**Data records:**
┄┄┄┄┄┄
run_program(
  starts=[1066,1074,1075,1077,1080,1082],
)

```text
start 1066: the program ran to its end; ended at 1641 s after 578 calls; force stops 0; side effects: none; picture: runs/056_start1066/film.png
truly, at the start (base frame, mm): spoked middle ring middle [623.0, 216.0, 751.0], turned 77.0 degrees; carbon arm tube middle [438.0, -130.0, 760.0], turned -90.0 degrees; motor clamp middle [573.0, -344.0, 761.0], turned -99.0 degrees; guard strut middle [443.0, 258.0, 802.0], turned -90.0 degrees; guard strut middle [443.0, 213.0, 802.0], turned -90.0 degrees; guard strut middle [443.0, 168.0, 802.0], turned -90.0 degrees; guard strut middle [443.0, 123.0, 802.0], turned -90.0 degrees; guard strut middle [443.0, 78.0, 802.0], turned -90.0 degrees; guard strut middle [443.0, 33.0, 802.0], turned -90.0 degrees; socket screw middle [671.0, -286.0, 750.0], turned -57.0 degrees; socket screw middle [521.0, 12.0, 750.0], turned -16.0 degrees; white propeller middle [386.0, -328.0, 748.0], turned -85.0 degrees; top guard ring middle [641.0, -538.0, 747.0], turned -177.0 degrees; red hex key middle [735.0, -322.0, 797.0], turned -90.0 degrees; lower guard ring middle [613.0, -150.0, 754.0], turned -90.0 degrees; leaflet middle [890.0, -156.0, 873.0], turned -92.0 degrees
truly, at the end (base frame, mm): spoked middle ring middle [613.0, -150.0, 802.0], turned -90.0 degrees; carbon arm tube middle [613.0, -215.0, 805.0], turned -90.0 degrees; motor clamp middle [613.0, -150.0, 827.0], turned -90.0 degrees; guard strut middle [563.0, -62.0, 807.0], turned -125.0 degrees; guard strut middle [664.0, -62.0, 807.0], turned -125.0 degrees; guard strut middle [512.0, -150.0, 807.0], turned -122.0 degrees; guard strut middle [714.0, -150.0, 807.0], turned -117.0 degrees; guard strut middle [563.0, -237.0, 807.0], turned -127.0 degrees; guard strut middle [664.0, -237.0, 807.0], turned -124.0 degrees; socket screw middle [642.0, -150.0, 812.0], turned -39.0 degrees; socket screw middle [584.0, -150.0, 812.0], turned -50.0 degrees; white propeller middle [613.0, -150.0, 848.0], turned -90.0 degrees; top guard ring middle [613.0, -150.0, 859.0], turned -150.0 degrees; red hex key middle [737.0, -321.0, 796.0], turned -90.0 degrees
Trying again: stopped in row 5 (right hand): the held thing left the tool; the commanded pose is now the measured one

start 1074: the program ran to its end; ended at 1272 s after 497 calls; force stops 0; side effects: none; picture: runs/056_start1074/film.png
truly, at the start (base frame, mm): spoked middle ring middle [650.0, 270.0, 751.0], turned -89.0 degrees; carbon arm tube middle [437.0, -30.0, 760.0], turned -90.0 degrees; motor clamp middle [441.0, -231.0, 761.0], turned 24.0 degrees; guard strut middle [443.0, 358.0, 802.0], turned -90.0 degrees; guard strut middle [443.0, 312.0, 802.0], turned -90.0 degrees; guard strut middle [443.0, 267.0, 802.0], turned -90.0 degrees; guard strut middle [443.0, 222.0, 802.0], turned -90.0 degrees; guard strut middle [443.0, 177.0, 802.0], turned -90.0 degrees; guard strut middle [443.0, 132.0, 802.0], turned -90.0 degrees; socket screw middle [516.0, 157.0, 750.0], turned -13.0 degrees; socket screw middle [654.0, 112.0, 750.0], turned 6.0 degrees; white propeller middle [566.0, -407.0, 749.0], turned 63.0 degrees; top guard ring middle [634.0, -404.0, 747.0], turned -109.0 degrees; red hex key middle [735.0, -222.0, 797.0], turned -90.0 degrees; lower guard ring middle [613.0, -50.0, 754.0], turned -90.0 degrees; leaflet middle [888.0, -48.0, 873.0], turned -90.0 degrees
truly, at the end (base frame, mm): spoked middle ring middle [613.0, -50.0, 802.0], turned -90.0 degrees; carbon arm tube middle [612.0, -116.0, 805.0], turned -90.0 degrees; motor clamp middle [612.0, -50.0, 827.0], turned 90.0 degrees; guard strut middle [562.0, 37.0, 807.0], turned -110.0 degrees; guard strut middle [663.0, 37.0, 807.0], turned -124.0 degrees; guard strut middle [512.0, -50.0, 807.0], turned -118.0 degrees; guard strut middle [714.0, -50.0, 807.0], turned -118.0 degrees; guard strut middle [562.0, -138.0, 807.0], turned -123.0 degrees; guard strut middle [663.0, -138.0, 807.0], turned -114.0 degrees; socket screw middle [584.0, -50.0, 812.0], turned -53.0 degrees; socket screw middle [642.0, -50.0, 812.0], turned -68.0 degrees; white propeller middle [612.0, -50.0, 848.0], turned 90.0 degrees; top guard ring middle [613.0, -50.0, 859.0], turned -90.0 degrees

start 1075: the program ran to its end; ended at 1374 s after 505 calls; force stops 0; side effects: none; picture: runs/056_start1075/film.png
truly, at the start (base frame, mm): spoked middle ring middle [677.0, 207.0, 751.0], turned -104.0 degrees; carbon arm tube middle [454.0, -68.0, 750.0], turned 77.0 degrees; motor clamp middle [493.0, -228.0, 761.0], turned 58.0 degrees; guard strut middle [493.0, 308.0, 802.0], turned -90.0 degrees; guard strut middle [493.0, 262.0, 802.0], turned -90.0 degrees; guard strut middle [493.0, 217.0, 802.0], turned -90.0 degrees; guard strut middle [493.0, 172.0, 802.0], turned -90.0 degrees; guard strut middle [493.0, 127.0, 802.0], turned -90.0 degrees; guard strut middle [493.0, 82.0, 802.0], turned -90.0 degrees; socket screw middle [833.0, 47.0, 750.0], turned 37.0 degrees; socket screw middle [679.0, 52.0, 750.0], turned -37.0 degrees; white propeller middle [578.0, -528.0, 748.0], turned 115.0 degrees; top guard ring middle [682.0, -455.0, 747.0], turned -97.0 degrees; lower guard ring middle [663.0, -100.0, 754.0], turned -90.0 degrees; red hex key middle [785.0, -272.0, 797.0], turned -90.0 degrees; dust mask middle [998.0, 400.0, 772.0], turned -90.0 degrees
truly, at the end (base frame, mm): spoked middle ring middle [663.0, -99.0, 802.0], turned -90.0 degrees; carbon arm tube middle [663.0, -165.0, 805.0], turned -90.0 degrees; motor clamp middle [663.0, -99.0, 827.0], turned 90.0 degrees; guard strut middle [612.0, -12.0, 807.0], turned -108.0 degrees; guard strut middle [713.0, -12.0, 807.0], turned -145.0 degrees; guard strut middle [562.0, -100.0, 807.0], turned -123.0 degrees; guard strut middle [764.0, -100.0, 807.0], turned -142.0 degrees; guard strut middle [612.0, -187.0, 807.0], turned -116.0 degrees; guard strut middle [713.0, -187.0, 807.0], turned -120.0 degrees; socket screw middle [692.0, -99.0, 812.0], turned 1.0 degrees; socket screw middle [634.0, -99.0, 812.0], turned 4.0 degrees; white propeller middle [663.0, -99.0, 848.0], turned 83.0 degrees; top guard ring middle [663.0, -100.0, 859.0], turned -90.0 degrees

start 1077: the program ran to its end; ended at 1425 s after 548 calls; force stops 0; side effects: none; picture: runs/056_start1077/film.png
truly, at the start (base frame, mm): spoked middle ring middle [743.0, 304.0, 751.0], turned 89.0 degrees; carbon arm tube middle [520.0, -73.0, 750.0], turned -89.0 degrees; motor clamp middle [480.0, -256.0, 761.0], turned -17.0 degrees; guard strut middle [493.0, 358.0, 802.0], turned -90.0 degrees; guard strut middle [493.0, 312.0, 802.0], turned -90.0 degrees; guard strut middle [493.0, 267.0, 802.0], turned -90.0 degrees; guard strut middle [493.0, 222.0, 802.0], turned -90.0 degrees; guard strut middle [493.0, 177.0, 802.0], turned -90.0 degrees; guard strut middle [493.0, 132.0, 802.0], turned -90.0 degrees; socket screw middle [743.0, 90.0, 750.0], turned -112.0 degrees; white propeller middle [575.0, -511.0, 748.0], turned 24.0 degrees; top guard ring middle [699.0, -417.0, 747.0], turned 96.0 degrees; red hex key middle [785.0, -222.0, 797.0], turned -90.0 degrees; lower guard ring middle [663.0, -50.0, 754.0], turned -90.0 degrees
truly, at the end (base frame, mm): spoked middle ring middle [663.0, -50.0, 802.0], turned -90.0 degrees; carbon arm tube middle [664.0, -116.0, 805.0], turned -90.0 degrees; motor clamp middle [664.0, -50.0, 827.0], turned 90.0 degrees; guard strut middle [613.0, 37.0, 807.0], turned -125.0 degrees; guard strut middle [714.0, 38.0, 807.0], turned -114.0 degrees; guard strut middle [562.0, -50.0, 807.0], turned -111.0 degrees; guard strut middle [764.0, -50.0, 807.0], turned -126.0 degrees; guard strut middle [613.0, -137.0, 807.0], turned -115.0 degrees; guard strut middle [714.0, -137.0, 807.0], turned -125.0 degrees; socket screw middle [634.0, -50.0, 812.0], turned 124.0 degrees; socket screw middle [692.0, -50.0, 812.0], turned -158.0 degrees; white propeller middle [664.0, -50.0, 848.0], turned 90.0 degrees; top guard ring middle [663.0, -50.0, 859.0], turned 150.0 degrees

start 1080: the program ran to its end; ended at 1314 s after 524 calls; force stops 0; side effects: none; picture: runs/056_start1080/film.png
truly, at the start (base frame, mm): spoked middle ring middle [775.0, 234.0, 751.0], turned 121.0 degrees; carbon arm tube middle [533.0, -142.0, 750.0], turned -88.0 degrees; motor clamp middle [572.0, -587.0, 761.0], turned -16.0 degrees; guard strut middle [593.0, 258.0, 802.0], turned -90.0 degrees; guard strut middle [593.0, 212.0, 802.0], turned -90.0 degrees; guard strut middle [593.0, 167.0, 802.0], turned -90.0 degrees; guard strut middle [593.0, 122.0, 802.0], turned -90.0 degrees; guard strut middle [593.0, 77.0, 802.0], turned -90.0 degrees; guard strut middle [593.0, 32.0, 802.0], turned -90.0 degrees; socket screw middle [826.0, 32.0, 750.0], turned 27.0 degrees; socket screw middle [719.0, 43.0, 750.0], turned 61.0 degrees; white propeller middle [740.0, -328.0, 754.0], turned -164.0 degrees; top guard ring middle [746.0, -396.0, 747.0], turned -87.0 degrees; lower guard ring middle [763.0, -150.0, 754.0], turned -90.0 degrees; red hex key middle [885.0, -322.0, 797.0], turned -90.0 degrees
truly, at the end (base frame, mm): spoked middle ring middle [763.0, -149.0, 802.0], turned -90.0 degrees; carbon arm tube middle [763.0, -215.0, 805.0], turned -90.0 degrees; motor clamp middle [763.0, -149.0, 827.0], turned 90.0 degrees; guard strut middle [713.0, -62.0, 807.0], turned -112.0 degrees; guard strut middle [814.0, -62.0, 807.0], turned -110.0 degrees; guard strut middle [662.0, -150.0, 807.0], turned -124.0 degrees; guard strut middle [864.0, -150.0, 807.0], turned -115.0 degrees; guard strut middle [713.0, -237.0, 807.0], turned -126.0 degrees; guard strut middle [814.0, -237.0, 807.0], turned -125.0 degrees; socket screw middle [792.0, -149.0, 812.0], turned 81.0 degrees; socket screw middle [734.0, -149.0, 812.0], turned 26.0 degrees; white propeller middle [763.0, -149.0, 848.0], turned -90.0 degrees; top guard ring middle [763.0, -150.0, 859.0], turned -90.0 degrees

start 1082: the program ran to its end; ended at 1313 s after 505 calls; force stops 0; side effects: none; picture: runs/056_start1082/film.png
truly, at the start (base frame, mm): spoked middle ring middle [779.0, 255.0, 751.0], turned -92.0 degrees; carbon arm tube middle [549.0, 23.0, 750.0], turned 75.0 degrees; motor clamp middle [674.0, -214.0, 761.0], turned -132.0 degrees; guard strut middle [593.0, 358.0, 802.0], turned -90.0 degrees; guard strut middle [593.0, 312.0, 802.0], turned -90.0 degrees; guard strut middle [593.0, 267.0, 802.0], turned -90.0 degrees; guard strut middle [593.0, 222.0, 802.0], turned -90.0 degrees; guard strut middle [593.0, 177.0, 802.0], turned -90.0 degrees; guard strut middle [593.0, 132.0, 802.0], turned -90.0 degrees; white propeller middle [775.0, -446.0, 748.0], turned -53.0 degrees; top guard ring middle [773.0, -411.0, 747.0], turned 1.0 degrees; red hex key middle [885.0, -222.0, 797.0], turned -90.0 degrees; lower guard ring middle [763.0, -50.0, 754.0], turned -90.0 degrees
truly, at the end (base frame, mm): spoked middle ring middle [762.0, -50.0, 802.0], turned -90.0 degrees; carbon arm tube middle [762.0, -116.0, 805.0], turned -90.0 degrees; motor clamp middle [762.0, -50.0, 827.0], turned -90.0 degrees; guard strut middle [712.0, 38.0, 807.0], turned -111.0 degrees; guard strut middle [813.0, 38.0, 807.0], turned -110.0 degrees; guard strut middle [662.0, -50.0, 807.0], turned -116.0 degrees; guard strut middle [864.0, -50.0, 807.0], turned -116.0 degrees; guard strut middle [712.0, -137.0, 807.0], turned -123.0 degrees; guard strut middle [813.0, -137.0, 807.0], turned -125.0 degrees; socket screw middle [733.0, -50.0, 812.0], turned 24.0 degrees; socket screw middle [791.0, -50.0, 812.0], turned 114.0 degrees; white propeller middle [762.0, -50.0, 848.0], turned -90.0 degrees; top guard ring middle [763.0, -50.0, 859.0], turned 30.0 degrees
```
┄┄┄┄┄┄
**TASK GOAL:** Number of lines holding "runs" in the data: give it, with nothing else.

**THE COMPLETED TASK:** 6